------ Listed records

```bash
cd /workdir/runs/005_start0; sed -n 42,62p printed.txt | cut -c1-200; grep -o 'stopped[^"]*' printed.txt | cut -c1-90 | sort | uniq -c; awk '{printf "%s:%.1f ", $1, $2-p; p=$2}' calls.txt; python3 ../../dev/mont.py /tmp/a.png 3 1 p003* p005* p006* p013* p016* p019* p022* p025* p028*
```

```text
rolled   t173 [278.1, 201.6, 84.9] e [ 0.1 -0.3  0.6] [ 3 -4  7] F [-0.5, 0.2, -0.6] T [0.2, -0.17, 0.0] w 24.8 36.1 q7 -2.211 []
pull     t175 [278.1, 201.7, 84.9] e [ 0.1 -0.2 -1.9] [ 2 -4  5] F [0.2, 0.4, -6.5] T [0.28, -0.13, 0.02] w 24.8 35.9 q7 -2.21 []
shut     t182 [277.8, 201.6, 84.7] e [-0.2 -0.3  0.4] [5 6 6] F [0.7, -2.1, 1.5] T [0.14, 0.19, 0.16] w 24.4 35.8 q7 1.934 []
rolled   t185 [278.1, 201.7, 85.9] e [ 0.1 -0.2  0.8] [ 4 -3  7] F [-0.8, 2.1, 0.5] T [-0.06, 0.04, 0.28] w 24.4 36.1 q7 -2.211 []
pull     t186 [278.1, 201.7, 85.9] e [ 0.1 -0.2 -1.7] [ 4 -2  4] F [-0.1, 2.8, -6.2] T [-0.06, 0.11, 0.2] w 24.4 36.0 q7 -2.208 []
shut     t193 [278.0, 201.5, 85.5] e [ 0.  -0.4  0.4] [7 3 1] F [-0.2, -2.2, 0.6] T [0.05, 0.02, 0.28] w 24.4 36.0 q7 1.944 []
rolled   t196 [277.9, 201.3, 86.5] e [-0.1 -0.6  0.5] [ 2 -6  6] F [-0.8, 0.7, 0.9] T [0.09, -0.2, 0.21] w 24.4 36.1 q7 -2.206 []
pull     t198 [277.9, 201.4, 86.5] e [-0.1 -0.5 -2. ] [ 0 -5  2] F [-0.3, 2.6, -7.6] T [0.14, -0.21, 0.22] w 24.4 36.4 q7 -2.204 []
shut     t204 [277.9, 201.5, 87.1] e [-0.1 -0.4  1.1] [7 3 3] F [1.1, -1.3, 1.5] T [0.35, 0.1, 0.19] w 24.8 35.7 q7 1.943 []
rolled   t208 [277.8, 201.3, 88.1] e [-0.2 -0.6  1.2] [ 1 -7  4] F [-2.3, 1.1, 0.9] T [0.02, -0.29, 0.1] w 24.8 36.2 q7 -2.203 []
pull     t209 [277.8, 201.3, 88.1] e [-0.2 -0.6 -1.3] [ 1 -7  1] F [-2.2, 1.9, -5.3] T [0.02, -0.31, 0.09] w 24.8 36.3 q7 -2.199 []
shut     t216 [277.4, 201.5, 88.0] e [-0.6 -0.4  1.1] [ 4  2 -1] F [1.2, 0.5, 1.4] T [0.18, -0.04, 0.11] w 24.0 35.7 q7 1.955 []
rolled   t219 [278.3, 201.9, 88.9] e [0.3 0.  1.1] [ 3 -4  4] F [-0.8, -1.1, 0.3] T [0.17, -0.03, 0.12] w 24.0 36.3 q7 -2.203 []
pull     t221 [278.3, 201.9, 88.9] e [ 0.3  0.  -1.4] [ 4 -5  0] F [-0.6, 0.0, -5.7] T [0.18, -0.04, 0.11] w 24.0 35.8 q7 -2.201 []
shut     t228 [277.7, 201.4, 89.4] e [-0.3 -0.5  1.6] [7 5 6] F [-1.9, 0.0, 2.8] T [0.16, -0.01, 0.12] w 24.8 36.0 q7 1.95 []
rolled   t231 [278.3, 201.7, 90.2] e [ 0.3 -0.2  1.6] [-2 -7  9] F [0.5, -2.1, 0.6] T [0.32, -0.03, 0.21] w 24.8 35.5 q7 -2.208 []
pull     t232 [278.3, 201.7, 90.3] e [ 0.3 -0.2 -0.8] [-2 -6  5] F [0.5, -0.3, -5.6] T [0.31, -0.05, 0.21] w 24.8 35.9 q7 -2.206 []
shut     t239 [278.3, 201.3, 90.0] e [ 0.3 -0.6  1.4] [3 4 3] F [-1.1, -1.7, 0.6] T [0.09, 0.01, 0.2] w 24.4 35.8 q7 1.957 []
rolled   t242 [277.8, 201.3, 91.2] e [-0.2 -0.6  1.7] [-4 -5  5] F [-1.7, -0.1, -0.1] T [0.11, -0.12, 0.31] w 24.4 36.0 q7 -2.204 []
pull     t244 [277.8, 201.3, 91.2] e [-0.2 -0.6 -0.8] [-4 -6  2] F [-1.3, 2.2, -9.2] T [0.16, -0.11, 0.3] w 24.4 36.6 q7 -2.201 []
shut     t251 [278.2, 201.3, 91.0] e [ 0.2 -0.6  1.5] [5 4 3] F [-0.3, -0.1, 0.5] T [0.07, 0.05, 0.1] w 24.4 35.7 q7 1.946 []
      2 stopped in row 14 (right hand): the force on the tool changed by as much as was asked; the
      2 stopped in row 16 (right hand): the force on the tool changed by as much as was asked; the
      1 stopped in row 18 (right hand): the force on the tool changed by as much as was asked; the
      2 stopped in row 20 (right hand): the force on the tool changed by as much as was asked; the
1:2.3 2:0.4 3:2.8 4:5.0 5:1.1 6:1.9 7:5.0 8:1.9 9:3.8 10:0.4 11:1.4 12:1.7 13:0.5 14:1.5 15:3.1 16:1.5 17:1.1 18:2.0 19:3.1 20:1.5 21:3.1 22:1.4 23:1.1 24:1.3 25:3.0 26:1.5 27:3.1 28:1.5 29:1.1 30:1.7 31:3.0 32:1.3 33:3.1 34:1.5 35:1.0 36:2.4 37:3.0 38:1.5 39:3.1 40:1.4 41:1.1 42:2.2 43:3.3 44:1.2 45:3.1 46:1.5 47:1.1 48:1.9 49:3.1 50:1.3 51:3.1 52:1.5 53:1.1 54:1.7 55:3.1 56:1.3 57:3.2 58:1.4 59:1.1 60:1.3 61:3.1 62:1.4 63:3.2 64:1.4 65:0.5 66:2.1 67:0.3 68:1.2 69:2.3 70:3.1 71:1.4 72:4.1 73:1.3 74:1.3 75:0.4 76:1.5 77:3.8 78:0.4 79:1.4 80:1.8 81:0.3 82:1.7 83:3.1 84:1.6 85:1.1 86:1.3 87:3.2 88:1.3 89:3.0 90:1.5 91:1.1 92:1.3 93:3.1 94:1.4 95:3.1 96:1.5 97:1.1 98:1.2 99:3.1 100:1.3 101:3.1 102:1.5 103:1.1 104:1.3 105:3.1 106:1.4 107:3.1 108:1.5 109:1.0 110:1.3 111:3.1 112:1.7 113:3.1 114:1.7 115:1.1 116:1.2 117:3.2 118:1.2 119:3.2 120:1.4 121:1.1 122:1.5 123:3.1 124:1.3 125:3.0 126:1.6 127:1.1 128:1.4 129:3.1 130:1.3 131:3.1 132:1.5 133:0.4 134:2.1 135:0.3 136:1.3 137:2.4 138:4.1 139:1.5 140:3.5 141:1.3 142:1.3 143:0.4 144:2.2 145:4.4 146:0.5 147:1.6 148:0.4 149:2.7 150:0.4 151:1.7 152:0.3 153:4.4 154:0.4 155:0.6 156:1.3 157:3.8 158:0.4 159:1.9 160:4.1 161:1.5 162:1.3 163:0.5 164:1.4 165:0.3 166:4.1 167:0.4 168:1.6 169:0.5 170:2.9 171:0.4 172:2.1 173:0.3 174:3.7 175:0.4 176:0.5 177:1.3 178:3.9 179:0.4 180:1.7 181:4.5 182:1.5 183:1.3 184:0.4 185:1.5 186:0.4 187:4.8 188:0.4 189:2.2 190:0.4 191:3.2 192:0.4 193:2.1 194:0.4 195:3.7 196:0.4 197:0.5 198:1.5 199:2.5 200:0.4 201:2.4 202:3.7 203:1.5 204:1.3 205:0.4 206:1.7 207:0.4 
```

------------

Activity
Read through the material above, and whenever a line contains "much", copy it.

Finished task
      2 stopped in row 14 (right hand): the force on the tool changed by as much as was asked; the
      2 stopped in row 16 (right hand): the force on the tool changed by as much as was asked; the
      1 stopped in row 18 (right hand): the force on the tool changed by as much as was asked; the
      2 stopped in row 20 (right hand): the force on the tool changed by as much as was asked; the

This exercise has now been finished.